Die Proben dauerten ein halbes Jahr, am Ende war die Deutsche Demokratische Republik Geschichte: Am 24. März 1990 feierte Regisseur Heiner Müller die Premiere seines Stückes „Hamlet/Maschine“ am Deutschen Theater in Berlin. In einer achtstündigen, mittlerweile legendären Aufführung ließ der Dramatiker und Dichter seinen Hamlet (gespielt von Ulrich Mühe) zwischen „einem Riss aus zwei Epochen“ untergehen, wie es Müller in einem Interview mit dem Intellektuellen Alexander Kluge einige Monate nach der Premiere beschreibt.
Müller, der am 4. November 1989 auf dem Ost-Berliner Alexanderplatz an der größten, staatlich nicht gelenkten Demonstration für Meinungs-, Presse- und Versammlungsfreiheit und gegen die herrschende Staatsgewalt als Redner teilnahm, hatte das Ende der DDR kommen sehen. Daran geglaubt hat er nicht. Denn trotz zeitweiligem Ausschluss aus dem Schriftstellerverband – was einem Berufsverbot gleichkam – und weiteren Sanktionen in den 1960er und 1970er Jahren gegen ihn hielt Müller stets an den Werten und Ideen des Sozialismus fest.
Sein Status als literarisch versierter und weltweit anerkannter Theatermacher hatten ihm zuletzt Zugang zu zahlreichen Privilegien ermöglicht – etwa einem Dauervisum, mit dem er ab 1983 Reisen nach Westdeutschland, Brasilien oder in die USA unternehmen konnte.
Frühe Prägung
„Soll ich von mir reden Ich, wer von wem ist die Rede wenn von mir die Rede geht Ich wer ist das“, schrieb Heiner Müller 1981 in dem dramatischen Text „Verkommenes Ufer Medeamaterial Landschaft mit Argonauten“.1992 stellte er die Ich-Frage seiner Autobiografie „Krieg ohne Schlacht. Leben in zwei Diktaturen“ voran.

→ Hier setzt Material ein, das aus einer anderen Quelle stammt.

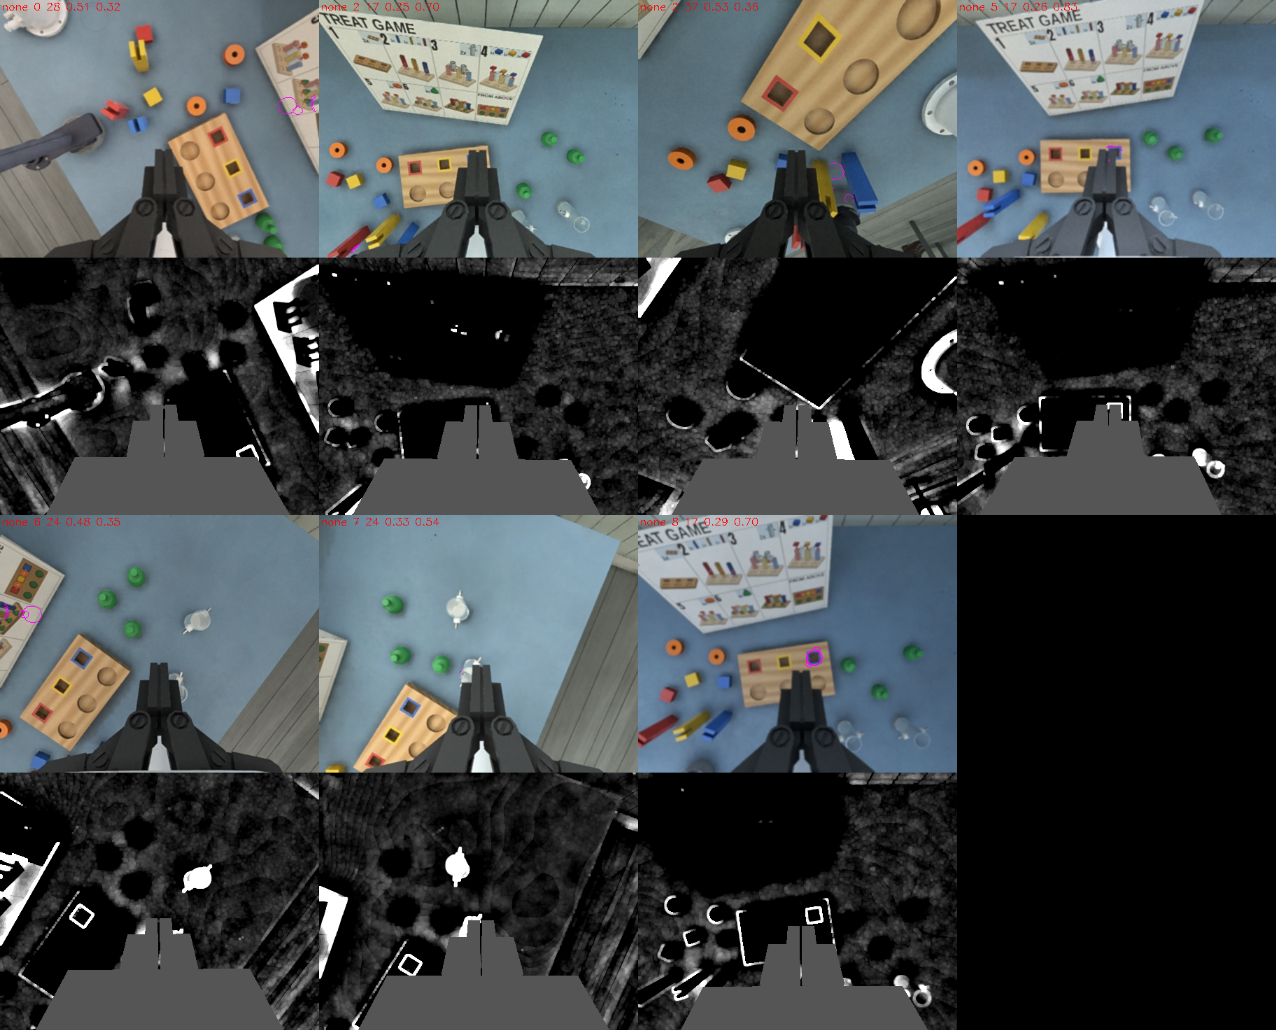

Dies kam nicht von ungefähr: Die Suche nach einer Verortung des eigenen Ichs begleitete ihn sein Leben lang.
Am 9. Januar 1929 als Sohn eines Beamten und SAP-Politikers im sächsischen Eppendorf geboren, erfuhr Müller schon früh, was es bedeutet, in einem totalitären Regime zu leben: Der Vater wurde 1933 mit Machtergreifung der Nationalsozialisten in einem Lager interniert. Diese traumatische, familiäre Erfahrung verarbeitete Müller später in unterschiedlichen Stücken und Prosatexten.
Seine durch den Vater antifaschistisch geprägte Erziehung und die Lektüre von Friedrich Schiller, Ernst Jünger und Bertolt Brecht bestimmten bereits in jungen Jahren sein Menschenbild und seine politische Einstellung. 1944 wurde Müller mit nur 15 Jahren zum Reichsarbeitsdienst und anschließend zum Volkssturm einberufen. Er geriet 1945 in US-amerikanische Gefangenschaft, aus der er nach kurzer Zeit floh. Müller wurde von Soldaten der sowjetischen Armee aufgegriffen und freigelassen. In den ersten Nachkriegsjahren machte er sein Abitur.
Mit 18 Jahren trat Müller in die Sozialistische Einheitspartei Deutschlands (SED) und in den Freien Deutschen Gewerkschaftsbund (FDGB) ein. Es folgten eine Hilfstätigkeit in einer Bibliothek in Frankenberg (Sachsen), ein Schriftstellerlehrgang in Radebeul bei Dresden und die journalistische Tätigkeit als Literaturkritiker für die Zeitschrift „Sonntag“ und später für das Magazin „Neue deutsche Literatur“. Mittlerweile in Ost-Berlin lebend, begann Müller als wissenschaftlicher Mitarbeiter für den Deutschen Schriftstellerverband tätig zu werden.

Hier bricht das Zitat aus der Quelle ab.